Jeanne la Grosse, femme de Jacques Ménard, tisserand habitant Chastard en l’an de grâce 1544, trouvait à plusieurs reprises le berger Jean Devialle, blotti dans son étable. Elle crut qu’il se cachait là pour la voler, et. le chassa en lui défendant de mettre jamais les pieds dans sa maison. Le malheureux était bien loin d’en vouloir à son bien, il ne désirait que prendre la place des mâles dont manquait peut-être le bétail du tisserand.

Ce Jean Devialle était le plus pauvre parmi les pauvres du pays, il ne possédait rien, pas même une hutte qui fût à lui ni un bout de terre, ni un arbre, ni une bête si petite fût-elle.

Ses parents étaient morts il y avait longtemps, si longtemps qu’il ne se souvenait plus d’eux. Alors qu’il était encore un enfant on l’avait mis berger afin qu’il ne coutât plus à nourrir.

Il avait toujours été malheureux, d’autant plus qu’il n’éveillait aucune pitié ; il était laid, mal fait, les filles riaient de lui lorsqu’il passait, les garçons en faisaient leur souffre-douleur.

D’enfant il devint homme. Mais il n’embellit pas, au contraire, et n’étant toujours qu’un berger il ne s’enrichit pas.

Vivant avec les bêtes il les aimait, au moins elles étaient dociles à sa voix, meilleures pour lui que les hommes dont il ne recevait que des coups, n’entendait que des mauvaises paroles.

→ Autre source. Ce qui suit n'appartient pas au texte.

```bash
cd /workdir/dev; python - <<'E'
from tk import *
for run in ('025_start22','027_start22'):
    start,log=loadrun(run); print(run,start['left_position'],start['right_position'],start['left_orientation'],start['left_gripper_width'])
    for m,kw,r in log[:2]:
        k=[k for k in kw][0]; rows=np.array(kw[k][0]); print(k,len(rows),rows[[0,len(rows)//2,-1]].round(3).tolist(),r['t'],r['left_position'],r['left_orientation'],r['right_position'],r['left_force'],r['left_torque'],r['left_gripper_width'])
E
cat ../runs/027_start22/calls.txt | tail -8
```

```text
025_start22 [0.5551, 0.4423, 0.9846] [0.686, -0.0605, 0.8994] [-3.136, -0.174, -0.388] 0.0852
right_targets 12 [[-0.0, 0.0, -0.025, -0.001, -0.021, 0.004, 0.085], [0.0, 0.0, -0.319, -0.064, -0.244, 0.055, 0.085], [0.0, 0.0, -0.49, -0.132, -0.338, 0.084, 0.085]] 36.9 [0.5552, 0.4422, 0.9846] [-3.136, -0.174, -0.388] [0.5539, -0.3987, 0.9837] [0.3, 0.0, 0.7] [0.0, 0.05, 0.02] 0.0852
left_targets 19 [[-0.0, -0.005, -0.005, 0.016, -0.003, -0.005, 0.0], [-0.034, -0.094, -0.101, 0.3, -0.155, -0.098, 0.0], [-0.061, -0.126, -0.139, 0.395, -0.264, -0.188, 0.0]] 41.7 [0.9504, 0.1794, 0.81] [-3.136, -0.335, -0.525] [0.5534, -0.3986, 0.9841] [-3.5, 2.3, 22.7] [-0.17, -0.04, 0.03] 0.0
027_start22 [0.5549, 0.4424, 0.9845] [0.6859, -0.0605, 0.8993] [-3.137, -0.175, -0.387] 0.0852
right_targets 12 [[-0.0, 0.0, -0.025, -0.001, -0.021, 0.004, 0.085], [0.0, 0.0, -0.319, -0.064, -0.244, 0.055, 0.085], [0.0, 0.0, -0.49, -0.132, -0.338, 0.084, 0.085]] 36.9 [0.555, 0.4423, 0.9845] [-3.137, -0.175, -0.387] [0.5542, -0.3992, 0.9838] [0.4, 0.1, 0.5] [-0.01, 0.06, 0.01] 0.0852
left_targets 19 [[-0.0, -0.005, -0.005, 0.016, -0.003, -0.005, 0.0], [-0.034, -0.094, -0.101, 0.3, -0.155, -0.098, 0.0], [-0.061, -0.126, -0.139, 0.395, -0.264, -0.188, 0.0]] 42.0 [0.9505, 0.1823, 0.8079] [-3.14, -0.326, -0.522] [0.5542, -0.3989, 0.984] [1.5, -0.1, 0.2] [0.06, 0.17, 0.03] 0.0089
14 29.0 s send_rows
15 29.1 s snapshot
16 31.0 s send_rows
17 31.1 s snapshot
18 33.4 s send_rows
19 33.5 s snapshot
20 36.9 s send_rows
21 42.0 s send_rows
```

Lorsque l’âge vint où il commença à sentir en lui le travail mystérieux des désirs charnels, il regarda avec envie les gars qui, plus heureux que lui, s’en allaient avec leurs promises se promener dans les champs après la vesprée ou danser le dimanche sur la place de l’Eglise.

Il assistait à la vie des bêtes, par elles il connut les mystères de l’union sexuelle qu’il ne faisait que soupçonner.

Un moment vint où il fut incapable de maîtriser ses désirs, et quoiqu’il regardât les femmes avec concupiscence, il n’aurait pas osé penser à elles pour satisfaire ses désirs, il se sentait trop loin d’elles; plus près de lui, ces bonnes bêtes qu’il aimait étaient accessibles à ses désirs. Nul ne s’inquiétait de lui, il couchait dans une hutte près du troupeau, il pouvait sans être vu s’introduire la nuit dans une chaude étable. La chaumière des Ménard était non loin de là ; une nuit il s’enhardit, et comme un voleur ou un amoureux sans faire de bruit s’introduisit dans l’étable et après avoir consommé l’acte bestial, s’endormit. Plusieurs fois il recommença, tant et si bien qu’il fut surpris par la Jeanne qui n’était pas une commère commode mais qui était loin de soupçonner ce qu’il venait faire chez elle.

Ne pouvant plus y retourner, Devialle chercha un autre endroit pour satisfaire sa passion. Peu à peu dans le village on sut que ce vilain garçon à sa laideur, à sa bêtise, à sa misère ajoutait le plus grand des crimes: qu’il aimait charnellement les bêtes.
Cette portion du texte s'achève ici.